You used the word "pathetic" in relation to your husband 3 times in this post.
He must be one lucky man...
Daisy, first,. I said he is a wonderful man and great dad, etc. which he is, he is just pathetic in this ONE aspect. It's no secret. No one is perfect, and that is understandable. It is the only thing about him that isnt perfect.
he is actually a very lucky man, he says so all the time. and i am a very lucky woman, because aside from this topic, he is the best man ever, and i know it. it is no secret that it is pathetic for a full grown man (or woman) to whine about colds and stuff
jeez
I also empathize for back pain. My DH suffers from severe back pain, and has had surgery for a herniated disc. He has some nerve damage along his left hamstring to his foot along with occasional sciatica. His back issues are genetic (all five members of his family have all had at least one back surgery.)

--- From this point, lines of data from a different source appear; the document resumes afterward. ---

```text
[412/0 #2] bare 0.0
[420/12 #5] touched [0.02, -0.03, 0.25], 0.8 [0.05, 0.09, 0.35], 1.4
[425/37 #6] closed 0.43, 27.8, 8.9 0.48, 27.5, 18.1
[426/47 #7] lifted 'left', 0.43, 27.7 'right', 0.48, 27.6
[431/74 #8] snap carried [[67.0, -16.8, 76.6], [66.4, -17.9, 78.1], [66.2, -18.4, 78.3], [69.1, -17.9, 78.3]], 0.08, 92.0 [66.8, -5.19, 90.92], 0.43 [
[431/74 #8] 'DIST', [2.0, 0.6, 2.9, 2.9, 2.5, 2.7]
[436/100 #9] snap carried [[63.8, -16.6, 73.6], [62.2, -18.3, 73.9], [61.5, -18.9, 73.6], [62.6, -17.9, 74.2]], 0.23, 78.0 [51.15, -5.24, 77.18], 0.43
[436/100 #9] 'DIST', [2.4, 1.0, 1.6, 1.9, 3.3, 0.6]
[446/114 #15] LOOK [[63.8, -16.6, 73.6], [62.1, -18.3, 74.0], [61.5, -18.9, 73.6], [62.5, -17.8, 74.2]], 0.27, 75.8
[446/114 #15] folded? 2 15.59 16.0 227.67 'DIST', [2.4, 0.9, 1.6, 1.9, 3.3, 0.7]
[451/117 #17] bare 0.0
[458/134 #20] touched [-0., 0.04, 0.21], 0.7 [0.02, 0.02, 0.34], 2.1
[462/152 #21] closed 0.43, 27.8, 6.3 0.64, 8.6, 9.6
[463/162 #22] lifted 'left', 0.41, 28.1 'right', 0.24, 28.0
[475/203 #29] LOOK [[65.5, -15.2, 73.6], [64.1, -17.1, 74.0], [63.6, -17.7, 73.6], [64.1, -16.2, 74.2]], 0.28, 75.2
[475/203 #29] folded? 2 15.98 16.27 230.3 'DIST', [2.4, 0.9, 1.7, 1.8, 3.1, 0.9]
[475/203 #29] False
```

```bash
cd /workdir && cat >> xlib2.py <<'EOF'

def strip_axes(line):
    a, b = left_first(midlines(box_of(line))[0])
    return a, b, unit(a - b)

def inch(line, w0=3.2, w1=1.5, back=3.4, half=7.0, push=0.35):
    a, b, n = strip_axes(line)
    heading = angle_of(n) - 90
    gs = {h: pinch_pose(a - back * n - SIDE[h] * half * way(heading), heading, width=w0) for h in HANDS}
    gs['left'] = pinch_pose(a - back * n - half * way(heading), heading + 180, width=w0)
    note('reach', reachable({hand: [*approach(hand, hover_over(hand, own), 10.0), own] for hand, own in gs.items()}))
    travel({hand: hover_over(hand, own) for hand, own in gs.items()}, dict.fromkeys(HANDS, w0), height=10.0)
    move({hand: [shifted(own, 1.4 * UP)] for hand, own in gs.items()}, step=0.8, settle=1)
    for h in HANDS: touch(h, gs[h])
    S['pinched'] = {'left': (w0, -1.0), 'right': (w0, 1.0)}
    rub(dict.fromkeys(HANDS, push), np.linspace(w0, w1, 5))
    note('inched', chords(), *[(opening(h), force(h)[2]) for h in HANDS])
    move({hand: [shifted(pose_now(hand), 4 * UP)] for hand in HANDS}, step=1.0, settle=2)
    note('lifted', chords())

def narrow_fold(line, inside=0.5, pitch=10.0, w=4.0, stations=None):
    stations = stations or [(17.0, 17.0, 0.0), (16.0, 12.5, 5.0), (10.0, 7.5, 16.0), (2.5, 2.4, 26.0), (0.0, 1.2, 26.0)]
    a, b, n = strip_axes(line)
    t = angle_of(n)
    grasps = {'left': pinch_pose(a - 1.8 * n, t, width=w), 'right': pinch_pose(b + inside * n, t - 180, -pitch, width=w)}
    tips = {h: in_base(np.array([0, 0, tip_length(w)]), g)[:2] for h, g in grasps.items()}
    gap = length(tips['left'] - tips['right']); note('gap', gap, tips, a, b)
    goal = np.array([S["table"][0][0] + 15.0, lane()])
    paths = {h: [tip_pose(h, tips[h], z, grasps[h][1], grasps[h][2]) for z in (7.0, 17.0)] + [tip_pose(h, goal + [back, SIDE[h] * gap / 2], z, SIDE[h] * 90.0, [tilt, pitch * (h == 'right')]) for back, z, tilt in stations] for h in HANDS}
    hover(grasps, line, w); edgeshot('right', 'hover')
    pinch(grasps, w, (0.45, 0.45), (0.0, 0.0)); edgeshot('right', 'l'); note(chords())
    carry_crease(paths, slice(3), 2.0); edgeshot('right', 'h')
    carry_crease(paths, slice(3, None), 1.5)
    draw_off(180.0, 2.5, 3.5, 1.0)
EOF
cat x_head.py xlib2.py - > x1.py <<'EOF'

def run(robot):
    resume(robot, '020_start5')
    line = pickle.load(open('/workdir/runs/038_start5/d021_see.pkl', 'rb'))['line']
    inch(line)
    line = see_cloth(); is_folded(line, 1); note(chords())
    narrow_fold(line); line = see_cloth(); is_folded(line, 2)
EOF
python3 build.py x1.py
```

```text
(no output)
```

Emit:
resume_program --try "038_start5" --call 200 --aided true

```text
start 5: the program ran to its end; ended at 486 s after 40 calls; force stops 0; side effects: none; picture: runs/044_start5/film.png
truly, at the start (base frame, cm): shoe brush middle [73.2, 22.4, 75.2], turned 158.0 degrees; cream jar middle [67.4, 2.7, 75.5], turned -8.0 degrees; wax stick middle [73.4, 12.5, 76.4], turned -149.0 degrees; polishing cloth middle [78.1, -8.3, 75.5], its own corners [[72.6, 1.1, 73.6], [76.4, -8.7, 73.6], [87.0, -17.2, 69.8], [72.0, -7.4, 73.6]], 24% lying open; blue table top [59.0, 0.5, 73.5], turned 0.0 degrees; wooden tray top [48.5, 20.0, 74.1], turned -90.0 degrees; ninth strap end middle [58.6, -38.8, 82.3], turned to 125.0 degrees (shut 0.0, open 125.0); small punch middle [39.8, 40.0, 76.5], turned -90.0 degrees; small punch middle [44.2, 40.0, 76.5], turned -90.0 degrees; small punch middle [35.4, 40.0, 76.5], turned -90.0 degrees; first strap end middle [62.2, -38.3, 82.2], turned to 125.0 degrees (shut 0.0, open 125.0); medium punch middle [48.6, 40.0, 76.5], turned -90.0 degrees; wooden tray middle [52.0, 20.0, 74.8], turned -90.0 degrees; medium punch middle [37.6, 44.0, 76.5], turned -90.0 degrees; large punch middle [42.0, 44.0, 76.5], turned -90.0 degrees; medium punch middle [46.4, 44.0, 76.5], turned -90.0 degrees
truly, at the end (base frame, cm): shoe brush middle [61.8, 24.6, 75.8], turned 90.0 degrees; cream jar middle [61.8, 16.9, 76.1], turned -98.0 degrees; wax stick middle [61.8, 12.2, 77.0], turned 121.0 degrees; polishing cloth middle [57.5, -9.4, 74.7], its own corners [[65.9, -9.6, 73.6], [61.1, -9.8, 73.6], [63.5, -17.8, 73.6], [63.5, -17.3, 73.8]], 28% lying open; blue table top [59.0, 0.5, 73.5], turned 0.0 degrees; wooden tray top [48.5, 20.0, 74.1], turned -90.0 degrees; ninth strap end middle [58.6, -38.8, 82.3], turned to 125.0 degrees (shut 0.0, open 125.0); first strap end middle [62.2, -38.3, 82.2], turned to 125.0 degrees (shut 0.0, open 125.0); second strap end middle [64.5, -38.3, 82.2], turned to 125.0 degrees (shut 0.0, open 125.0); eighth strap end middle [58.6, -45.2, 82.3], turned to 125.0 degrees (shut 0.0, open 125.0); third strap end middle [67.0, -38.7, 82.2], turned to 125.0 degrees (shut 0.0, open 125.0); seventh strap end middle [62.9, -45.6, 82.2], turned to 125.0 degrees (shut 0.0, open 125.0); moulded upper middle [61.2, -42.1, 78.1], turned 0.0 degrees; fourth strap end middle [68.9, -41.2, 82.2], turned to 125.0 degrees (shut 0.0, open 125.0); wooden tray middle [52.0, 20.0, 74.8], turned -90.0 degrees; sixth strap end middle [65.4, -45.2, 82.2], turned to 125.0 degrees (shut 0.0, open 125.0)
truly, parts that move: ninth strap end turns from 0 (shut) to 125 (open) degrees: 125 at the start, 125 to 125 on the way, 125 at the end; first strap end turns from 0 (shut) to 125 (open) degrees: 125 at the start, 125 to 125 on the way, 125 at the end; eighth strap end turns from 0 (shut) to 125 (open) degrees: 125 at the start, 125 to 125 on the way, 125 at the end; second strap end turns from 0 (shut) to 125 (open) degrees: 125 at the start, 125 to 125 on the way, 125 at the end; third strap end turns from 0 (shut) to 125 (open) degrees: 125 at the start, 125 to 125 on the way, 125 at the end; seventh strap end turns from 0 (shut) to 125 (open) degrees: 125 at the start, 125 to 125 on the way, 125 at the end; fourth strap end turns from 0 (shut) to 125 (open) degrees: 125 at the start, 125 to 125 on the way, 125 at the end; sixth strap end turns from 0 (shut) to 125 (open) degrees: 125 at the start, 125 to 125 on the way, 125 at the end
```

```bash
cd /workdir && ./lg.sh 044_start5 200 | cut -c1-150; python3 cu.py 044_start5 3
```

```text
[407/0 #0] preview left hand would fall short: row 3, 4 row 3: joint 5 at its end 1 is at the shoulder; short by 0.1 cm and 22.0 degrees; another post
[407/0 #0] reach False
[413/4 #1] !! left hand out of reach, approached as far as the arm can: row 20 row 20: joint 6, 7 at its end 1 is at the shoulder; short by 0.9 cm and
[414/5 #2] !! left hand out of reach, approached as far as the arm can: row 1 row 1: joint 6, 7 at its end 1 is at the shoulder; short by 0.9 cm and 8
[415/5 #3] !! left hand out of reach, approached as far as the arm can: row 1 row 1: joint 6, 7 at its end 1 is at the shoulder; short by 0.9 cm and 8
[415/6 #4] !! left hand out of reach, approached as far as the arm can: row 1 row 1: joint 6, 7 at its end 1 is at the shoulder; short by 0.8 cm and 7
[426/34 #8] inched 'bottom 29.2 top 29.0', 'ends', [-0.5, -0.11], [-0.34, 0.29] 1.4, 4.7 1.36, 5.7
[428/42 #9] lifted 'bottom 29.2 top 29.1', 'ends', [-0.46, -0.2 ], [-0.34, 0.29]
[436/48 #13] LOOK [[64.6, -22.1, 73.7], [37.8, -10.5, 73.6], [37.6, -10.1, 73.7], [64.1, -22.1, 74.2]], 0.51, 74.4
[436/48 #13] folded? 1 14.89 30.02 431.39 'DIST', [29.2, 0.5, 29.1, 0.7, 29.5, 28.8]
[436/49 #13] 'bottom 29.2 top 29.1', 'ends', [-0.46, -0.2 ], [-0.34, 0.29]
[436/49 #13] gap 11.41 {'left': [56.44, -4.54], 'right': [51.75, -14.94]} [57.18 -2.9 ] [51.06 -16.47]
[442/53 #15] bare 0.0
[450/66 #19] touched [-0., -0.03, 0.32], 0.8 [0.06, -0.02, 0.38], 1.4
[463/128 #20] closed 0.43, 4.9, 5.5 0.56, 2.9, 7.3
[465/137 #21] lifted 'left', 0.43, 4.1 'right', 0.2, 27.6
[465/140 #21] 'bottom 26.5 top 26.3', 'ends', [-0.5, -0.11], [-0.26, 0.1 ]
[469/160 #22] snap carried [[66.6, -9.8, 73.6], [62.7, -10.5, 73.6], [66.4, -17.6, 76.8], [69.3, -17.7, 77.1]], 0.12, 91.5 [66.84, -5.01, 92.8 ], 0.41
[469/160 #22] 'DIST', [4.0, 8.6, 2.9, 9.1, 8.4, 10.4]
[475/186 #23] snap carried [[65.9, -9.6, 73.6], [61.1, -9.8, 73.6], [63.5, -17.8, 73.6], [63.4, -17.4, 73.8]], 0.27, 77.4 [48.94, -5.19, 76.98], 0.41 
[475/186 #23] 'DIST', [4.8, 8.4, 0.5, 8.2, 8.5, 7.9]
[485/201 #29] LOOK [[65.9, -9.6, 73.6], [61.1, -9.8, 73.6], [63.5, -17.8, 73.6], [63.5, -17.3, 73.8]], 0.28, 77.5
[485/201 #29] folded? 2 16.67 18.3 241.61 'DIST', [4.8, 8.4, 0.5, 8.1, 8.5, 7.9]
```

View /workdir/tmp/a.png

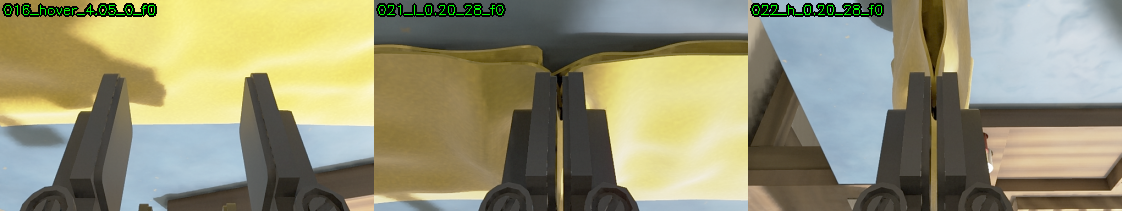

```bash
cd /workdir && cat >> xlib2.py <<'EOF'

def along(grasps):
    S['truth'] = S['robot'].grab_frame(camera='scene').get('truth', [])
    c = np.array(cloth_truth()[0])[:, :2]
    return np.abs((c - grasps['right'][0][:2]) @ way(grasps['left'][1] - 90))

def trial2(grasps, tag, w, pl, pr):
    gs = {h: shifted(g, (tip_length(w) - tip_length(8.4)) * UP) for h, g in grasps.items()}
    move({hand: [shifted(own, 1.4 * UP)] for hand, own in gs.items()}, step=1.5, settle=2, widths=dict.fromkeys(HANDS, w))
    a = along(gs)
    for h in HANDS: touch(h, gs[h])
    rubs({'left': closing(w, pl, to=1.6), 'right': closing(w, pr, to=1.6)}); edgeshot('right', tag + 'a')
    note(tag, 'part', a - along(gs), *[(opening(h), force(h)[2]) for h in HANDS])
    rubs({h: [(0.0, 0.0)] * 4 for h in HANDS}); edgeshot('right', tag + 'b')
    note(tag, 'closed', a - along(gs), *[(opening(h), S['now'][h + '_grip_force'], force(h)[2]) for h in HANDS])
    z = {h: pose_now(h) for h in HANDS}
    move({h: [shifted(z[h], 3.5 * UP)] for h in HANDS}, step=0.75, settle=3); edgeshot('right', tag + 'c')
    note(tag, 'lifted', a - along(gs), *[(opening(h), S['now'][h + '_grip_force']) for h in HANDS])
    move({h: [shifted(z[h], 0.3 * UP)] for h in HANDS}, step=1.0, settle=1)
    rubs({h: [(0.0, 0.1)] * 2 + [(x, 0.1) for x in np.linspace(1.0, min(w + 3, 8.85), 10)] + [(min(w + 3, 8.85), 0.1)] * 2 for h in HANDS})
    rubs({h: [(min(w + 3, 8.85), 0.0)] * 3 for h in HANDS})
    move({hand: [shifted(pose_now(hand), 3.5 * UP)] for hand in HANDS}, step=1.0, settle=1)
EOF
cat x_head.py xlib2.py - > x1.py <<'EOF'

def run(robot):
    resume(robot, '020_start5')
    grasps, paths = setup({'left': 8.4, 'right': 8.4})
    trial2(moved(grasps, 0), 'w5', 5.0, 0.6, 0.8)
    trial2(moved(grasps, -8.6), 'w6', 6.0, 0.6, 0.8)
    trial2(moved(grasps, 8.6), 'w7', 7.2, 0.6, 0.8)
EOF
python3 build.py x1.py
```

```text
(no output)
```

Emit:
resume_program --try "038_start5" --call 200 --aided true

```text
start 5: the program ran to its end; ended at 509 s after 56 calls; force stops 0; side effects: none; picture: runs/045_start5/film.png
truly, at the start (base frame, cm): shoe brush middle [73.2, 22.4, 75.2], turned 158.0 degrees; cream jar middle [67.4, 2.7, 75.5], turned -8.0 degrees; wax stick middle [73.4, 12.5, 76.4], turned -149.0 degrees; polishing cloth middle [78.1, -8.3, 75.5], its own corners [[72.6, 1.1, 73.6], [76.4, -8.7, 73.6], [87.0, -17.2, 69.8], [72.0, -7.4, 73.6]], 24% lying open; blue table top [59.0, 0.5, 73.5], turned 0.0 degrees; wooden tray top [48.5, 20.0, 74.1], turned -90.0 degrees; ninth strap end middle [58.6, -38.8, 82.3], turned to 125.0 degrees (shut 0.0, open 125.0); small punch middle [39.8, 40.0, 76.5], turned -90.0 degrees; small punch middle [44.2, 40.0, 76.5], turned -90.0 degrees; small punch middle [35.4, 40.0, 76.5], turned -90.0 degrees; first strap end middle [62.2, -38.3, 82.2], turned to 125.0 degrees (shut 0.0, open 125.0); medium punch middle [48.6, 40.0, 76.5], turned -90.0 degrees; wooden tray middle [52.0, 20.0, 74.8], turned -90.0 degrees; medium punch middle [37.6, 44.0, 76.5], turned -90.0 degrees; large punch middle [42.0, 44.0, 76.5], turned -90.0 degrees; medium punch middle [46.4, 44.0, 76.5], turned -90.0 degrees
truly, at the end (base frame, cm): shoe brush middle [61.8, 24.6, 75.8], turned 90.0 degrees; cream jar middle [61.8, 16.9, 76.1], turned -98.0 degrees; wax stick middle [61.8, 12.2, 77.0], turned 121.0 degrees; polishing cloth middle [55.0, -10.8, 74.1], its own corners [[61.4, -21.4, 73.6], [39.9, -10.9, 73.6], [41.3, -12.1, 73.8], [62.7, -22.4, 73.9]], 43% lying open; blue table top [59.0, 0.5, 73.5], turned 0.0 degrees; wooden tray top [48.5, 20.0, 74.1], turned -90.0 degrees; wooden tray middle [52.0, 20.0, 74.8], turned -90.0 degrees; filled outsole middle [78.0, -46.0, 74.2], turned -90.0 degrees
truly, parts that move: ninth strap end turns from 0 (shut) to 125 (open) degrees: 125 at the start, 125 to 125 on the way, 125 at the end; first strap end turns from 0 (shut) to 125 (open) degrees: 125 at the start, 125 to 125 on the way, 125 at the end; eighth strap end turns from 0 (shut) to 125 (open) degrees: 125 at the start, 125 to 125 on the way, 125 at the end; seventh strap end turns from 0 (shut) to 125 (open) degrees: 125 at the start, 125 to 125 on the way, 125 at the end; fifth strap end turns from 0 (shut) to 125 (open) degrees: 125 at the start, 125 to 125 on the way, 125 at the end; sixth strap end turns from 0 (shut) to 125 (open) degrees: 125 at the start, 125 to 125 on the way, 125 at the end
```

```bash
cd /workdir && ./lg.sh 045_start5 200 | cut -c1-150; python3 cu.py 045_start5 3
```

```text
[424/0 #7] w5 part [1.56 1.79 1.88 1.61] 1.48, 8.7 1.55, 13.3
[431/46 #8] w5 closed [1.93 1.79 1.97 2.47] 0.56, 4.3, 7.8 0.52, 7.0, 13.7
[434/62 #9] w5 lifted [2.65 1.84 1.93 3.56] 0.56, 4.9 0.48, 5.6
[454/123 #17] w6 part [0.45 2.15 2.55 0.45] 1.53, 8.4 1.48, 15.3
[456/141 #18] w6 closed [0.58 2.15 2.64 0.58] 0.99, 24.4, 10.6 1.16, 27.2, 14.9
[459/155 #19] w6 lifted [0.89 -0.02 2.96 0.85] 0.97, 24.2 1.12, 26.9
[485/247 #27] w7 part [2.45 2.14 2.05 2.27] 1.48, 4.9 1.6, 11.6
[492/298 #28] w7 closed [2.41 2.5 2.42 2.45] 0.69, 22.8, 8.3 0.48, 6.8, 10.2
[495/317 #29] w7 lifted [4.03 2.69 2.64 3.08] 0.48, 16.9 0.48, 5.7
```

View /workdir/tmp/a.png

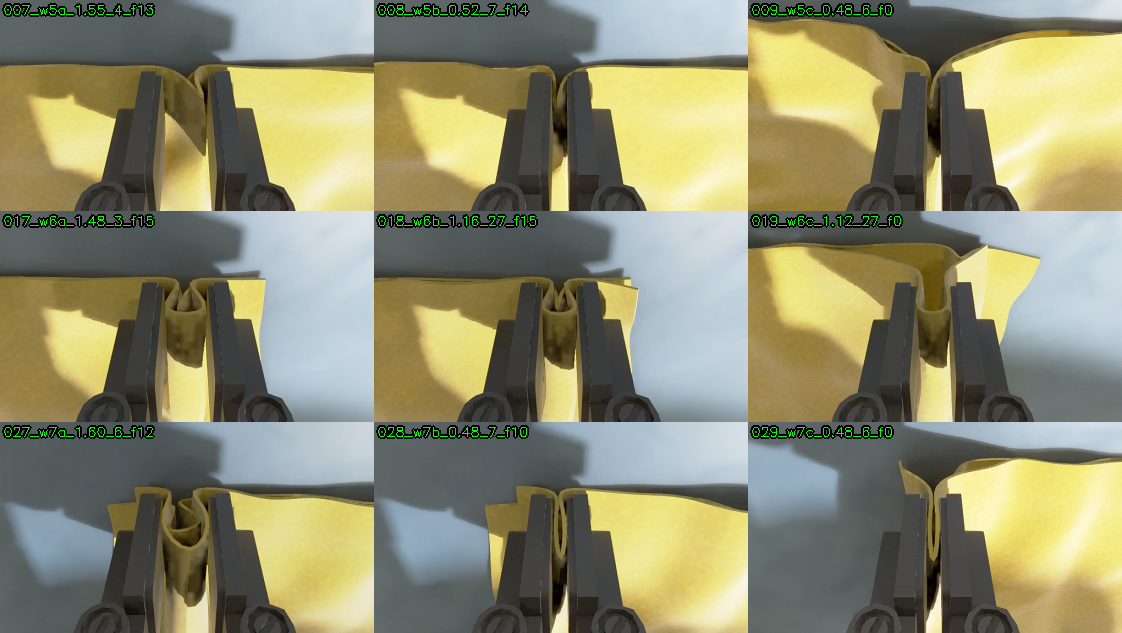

I definitely do not think my husband is a wimp until it comes to the flu or cold. When he gets sick you'd think he was on death's door. And this winter he got hit three times with a cold, and I was at wit's end with his complaining and whining.
Lol. This.
My DH has back problems, shoulder problems, and knee problems. He's actually having surgery tomorrow on his knee. He's been in pain for weeks, but I haven't complained about it. I am also taking care of a very active almost one year old. I understand you are tired and worn out, but the man is in pain. It's not like he thought to himself "how can I pi$s off my wife today?"